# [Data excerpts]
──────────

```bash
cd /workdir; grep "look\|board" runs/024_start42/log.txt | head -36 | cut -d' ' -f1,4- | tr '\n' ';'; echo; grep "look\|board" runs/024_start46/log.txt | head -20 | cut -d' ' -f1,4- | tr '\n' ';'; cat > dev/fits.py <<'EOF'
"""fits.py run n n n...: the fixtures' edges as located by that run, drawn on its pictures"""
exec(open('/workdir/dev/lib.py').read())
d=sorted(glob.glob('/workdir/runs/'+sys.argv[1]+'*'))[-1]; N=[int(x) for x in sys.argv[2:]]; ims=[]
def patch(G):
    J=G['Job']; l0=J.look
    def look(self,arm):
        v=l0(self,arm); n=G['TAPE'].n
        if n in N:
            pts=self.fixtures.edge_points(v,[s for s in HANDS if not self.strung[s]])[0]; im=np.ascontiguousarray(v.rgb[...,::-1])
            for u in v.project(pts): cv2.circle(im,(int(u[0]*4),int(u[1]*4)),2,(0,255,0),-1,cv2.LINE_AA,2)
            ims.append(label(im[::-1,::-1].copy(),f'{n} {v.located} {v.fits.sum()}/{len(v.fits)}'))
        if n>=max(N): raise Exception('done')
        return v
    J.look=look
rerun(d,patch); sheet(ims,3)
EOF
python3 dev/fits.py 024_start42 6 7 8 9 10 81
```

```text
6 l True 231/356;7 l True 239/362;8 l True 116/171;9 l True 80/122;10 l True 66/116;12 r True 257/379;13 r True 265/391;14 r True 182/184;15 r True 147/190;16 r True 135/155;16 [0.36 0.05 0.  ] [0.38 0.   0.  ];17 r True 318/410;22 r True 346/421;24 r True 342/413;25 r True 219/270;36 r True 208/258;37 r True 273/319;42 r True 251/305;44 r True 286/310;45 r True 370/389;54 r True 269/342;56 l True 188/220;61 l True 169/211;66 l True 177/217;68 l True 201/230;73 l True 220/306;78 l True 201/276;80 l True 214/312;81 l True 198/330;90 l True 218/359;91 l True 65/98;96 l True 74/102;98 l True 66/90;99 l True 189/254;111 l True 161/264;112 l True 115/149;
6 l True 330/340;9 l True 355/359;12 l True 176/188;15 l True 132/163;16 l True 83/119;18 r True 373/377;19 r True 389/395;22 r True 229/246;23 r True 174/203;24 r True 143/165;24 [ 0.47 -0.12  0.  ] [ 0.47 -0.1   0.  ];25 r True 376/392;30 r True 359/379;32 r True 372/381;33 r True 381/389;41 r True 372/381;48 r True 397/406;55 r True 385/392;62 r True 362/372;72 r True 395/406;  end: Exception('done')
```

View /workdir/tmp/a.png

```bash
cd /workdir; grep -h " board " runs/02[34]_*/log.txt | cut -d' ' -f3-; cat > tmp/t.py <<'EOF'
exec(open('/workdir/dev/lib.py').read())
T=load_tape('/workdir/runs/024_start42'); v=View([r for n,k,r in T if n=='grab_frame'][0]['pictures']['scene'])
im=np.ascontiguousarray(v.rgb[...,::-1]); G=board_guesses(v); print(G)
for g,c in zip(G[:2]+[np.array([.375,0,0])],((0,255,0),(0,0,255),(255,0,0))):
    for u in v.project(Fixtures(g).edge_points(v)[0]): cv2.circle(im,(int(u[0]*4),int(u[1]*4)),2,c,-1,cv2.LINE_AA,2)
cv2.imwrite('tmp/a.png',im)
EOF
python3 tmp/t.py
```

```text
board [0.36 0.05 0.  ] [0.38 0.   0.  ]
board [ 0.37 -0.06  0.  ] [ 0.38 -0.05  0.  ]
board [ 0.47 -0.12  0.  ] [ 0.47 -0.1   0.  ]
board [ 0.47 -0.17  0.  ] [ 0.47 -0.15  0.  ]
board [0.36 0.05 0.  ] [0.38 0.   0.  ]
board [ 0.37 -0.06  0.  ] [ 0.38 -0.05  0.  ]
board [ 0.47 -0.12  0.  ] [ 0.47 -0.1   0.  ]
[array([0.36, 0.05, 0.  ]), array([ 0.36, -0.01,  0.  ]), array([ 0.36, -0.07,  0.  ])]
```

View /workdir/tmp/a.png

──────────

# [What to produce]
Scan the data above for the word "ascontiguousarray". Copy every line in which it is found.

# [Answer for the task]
            pts=self.fixtures.edge_points(v,[s for s in HANDS if not self.strung[s]])[0]; im=np.ascontiguousarray(v.rgb[...,::-1])
im=np.ascontiguousarray(v.rgb[...,::-1]); G=board_guesses(v); print(G)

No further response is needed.